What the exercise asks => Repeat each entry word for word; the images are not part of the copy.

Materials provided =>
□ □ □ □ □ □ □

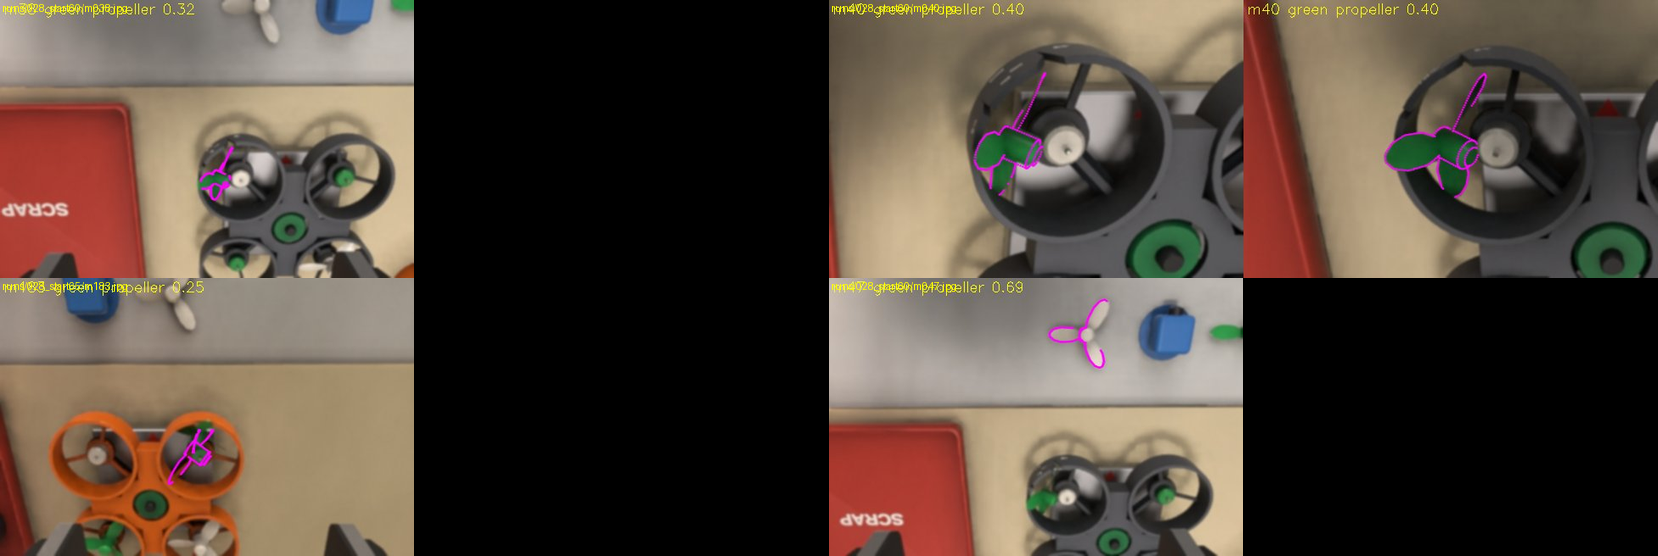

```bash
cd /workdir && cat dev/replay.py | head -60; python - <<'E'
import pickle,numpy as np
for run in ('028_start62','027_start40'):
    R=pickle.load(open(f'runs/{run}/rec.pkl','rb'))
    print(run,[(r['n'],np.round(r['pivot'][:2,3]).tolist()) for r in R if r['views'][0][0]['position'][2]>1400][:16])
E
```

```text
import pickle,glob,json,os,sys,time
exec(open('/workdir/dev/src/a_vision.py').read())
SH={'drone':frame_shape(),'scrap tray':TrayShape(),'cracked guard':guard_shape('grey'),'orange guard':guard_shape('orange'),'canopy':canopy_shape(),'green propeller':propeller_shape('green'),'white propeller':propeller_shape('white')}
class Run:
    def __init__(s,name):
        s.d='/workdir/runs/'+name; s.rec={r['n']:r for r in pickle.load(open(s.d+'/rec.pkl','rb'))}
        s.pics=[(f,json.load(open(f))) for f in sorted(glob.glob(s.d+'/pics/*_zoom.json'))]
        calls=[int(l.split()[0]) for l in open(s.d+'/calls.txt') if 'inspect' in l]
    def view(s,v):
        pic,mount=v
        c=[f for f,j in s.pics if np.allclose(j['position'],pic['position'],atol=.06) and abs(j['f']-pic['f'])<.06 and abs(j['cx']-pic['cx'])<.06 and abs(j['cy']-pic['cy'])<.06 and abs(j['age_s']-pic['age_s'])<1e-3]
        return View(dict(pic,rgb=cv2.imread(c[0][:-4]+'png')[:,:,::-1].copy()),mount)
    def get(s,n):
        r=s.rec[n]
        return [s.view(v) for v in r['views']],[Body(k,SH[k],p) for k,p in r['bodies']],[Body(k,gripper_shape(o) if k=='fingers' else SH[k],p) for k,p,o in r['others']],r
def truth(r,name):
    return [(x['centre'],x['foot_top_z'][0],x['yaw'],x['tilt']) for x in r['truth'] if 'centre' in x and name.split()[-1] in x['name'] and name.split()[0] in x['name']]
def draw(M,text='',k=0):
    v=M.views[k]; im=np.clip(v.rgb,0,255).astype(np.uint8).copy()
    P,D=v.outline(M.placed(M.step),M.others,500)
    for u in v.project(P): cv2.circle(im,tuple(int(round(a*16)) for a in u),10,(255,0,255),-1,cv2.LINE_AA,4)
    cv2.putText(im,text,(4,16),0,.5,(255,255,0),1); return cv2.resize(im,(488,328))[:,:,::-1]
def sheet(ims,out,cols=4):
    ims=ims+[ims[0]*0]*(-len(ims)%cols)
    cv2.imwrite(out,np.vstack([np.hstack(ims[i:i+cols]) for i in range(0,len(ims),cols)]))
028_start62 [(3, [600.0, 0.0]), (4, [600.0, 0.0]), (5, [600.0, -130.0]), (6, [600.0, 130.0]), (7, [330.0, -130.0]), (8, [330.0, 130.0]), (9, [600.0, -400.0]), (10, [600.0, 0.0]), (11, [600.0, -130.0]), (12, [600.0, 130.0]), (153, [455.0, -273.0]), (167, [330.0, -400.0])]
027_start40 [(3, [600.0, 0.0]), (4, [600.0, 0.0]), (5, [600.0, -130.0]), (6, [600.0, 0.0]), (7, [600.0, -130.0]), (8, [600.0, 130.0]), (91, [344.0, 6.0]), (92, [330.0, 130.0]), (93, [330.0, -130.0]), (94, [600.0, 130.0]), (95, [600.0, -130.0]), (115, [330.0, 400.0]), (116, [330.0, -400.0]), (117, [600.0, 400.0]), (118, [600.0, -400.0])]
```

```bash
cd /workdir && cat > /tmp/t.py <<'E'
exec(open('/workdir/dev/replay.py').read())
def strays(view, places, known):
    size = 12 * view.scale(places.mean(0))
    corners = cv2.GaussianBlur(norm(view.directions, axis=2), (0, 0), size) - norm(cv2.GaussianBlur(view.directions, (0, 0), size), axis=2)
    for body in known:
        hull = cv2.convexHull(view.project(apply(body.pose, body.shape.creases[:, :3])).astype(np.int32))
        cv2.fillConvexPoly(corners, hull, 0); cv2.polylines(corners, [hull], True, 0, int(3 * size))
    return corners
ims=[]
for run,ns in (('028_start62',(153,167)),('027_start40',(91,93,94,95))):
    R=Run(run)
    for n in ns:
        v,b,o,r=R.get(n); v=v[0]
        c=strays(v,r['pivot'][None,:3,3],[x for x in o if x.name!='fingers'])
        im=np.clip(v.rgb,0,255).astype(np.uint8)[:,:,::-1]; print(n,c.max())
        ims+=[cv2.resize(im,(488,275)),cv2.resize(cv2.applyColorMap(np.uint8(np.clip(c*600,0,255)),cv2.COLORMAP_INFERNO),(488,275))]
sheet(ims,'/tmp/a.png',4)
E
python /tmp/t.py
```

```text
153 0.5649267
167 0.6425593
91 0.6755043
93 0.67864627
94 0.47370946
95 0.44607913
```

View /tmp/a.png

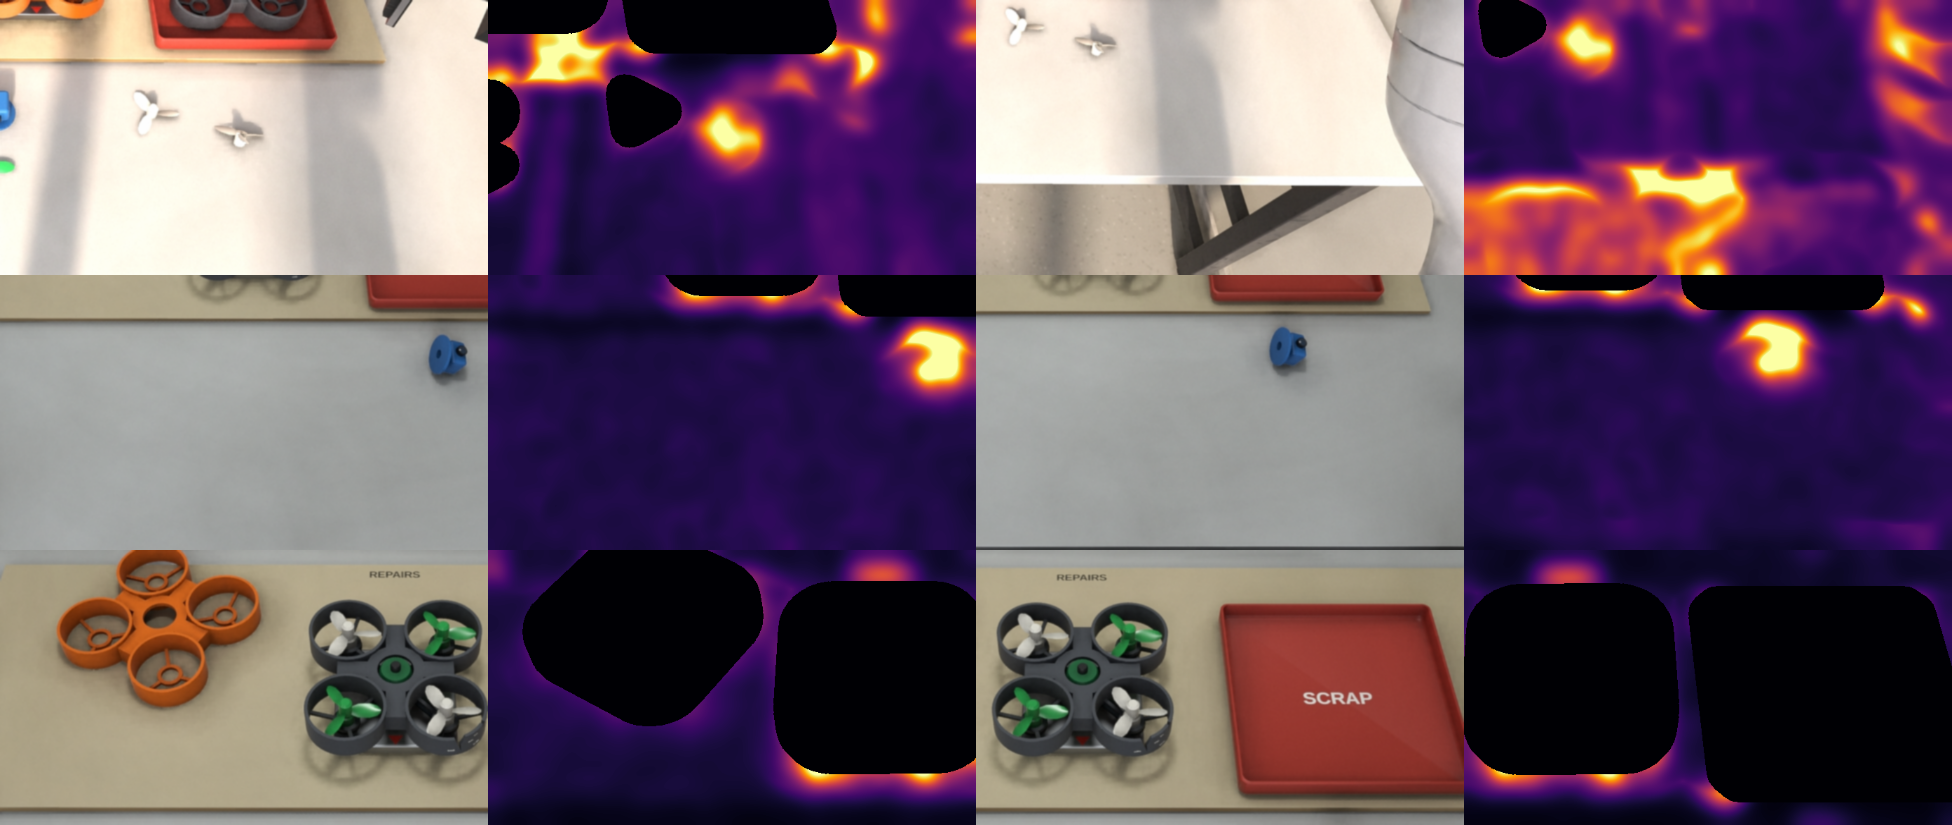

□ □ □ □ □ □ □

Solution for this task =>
```bash
cd /workdir && cat dev/replay.py | head -60; python - <<'E'
import pickle,numpy as np
for run in ('028_start62','027_start40'):
    R=pickle.load(open(f'runs/{run}/rec.pkl','rb'))
    print(run,[(r['n'],np.round(r['pivot'][:2,3]).tolist()) for r in R if r['views'][0][0]['position'][2]>1400][:16])
E
```

```text
import pickle,glob,json,os,sys,time
exec(open('/workdir/dev/src/a_vision.py').read())
SH={'drone':frame_shape(),'scrap tray':TrayShape(),'cracked guard':guard_shape('grey'),'orange guard':guard_shape('orange'),'canopy':canopy_shape(),'green propeller':propeller_shape('green'),'white propeller':propeller_shape('white')}
class Run:
    def __init__(s,name):
        s.d='/workdir/runs/'+name; s.rec={r['n']:r for r in pickle.load(open(s.d+'/rec.pkl','rb'))}
        s.pics=[(f,json.load(open(f))) for f in sorted(glob.glob(s.d+'/pics/*_zoom.json'))]
        calls=[int(l.split()[0]) for l in open(s.d+'/calls.txt') if 'inspect' in l]
    def view(s,v):
        pic,mount=v
        c=[f for f,j in s.pics if np.allclose(j['position'],pic['position'],atol=.06) and abs(j['f']-pic['f'])<.06 and abs(j['cx']-pic['cx'])<.06 and abs(j['cy']-pic['cy'])<.06 and abs(j['age_s']-pic['age_s'])<1e-3]
        return View(dict(pic,rgb=cv2.imread(c[0][:-4]+'png')[:,:,::-1].copy()),mount)
    def get(s,n):
        r=s.rec[n]
        return [s.view(v) for v in r['views']],[Body(k,SH[k],p) for k,p in r['bodies']],[Body(k,gripper_shape(o) if k=='fingers' else SH[k],p) for k,p,o in r['others']],r
def truth(r,name):
    return [(x['centre'],x['foot_top_z'][0],x['yaw'],x['tilt']) for x in r['truth'] if 'centre' in x and name.split()[-1] in x['name'] and name.split()[0] in x['name']]
def draw(M,text='',k=0):
    v=M.views[k]; im=np.clip(v.rgb,0,255).astype(np.uint8).copy()
    P,D=v.outline(M.placed(M.step),M.others,500)
    for u in v.project(P): cv2.circle(im,tuple(int(round(a*16)) for a in u),10,(255,0,255),-1,cv2.LINE_AA,4)
    cv2.putText(im,text,(4,16),0,.5,(255,255,0),1); return cv2.resize(im,(488,328))[:,:,::-1]
def sheet(ims,out,cols=4):
    ims=ims+[ims[0]*0]*(-len(ims)%cols)
    cv2.imwrite(out,np.vstack([np.hstack(ims[i:i+cols]) for i in range(0,len(ims),cols)]))
028_start62 [(3, [600.0, 0.0]), (4, [600.0, 0.0]), (5, [600.0, -130.0]), (6, [600.0, 130.0]), (7, [330.0, -130.0]), (8, [330.0, 130.0]), (9, [600.0, -400.0]), (10, [600.0, 0.0]), (11, [600.0, -130.0]), (12, [600.0, 130.0]), (153, [455.0, -273.0]), (167, [330.0, -400.0])]
027_start40 [(3, [600.0, 0.0]), (4, [600.0, 0.0]), (5, [600.0, -130.0]), (6, [600.0, 0.0]), (7, [600.0, -130.0]), (8, [600.0, 130.0]), (91, [344.0, 6.0]), (92, [330.0, 130.0]), (93, [330.0, -130.0]), (94, [600.0, 130.0]), (95, [600.0, -130.0]), (115, [330.0, 400.0]), (116, [330.0, -400.0]), (117, [600.0, 400.0]), (118, [600.0, -400.0])]
```

```bash
cd /workdir && cat > /tmp/t.py <<'E'
exec(open('/workdir/dev/replay.py').read())
def strays(view, places, known):
    size = 12 * view.scale(places.mean(0))
    corners = cv2.GaussianBlur(norm(view.directions, axis=2), (0, 0), size) - norm(cv2.GaussianBlur(view.directions, (0, 0), size), axis=2)
    for body in known:
        hull = cv2.convexHull(view.project(apply(body.pose, body.shape.creases[:, :3])).astype(np.int32))
        cv2.fillConvexPoly(corners, hull, 0); cv2.polylines(corners, [hull], True, 0, int(3 * size))
    return corners
ims=[]
for run,ns in (('028_start62',(153,167)),('027_start40',(91,93,94,95))):
    R=Run(run)
    for n in ns:
        v,b,o,r=R.get(n); v=v[0]
        c=strays(v,r['pivot'][None,:3,3],[x for x in o if x.name!='fingers'])
        im=np.clip(v.rgb,0,255).astype(np.uint8)[:,:,::-1]; print(n,c.max())
        ims+=[cv2.resize(im,(488,275)),cv2.resize(cv2.applyColorMap(np.uint8(np.clip(c*600,0,255)),cv2.COLORMAP_INFERNO),(488,275))]
sheet(ims,'/tmp/a.png',4)
E
python /tmp/t.py
```

```text
153 0.5649267
167 0.6425593
91 0.6755043
93 0.67864627
94 0.47370946
95 0.44607913
```

View /tmp/a.png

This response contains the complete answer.